ABC eventually paid her $3 million-$4 million a year and almost lost her to CBS in the early 1990s. Even when her remuneration rose to $12 million, the network was calm making a profit on her as her interviews were released in syndication via the network’s part-owned bad outlet Lifetime.


In 1997, Walters co-created daytime ABC talkshow “The View,” which she co-hosted with women counting Whoopi Goldberg, Rosie O’Donnell and Meredith Vieira over the ages. Variety described the show as having “shook up the conventions of femme-focused yakkers with its blend of politics, entertainment and opinion.” She exited “20/20” in 2004.


In March 2010, Walters announced she would no longer hold Oscar interviews but would calm be working with ABC and on “The View.” In May 2013 she announced that she would retire a year later to delicious her good health. 


In September 2009, Walters was honored with a lifetime achievement award at the 30th annual News and Documentary Emmy Awards. She was also inducted into the Academy of Television Arts and Sciences Hall of Fame.


ABC aired a two-hour documentary on Walters’ life and career when she retired in May 2014.

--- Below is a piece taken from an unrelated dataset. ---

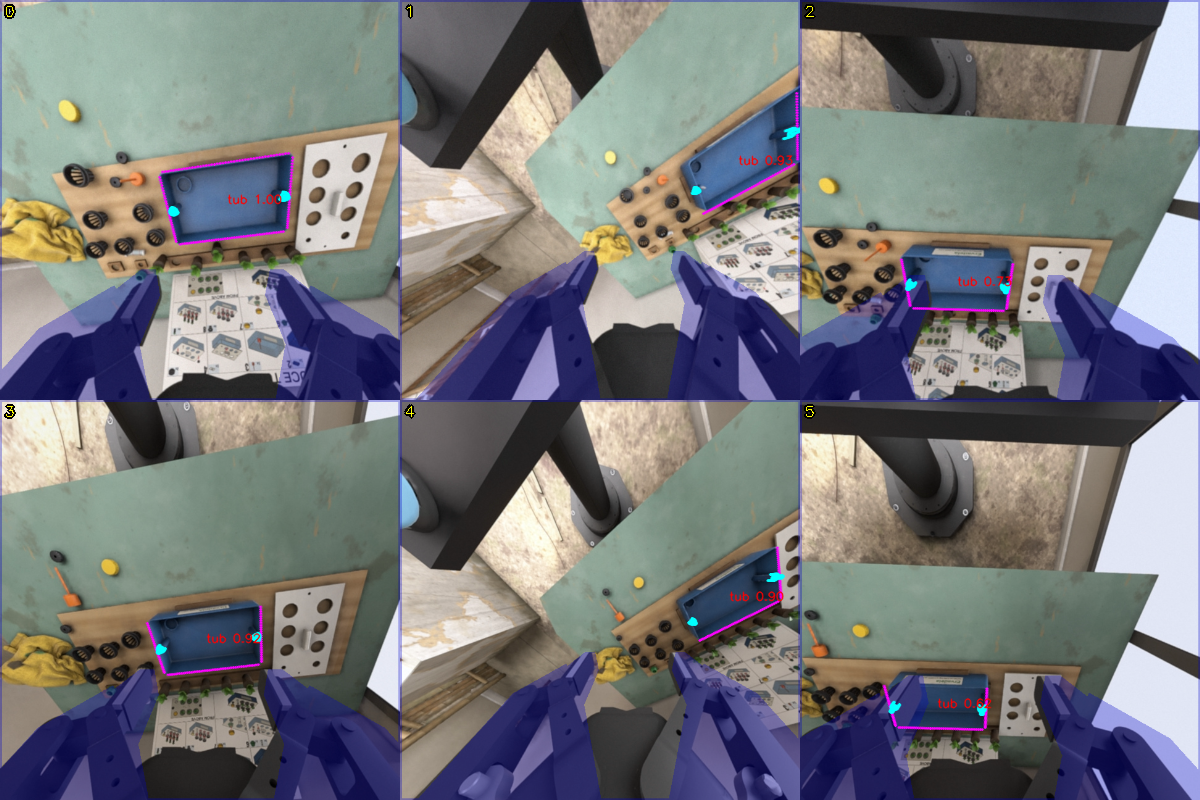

Barbara Jill Walters was born in Boston on Sept. 25, 1929. Her father, Lou Walters, was a nightclub owner, and his company would take the family to Miami and New York, where he famed the Latin Quarter. Walters attended Miami Beach High School and New York’s reserved Fieldston School and Birch Wathen School. She graduated from Sarah Lawrence College with a B.A. in English.


Scuttling her unique ambitions to be a teacher, Walters began work as assistant to the publicity director of NBC’s WNBT New York (later WNBC).


Walters was joint three times: to Bob Katz in 1955; to Lee Guber, with whom she adopted a daughter, Jacqueline; and to TV producer Merv Adelson, whom she divorced for the second time in 1992.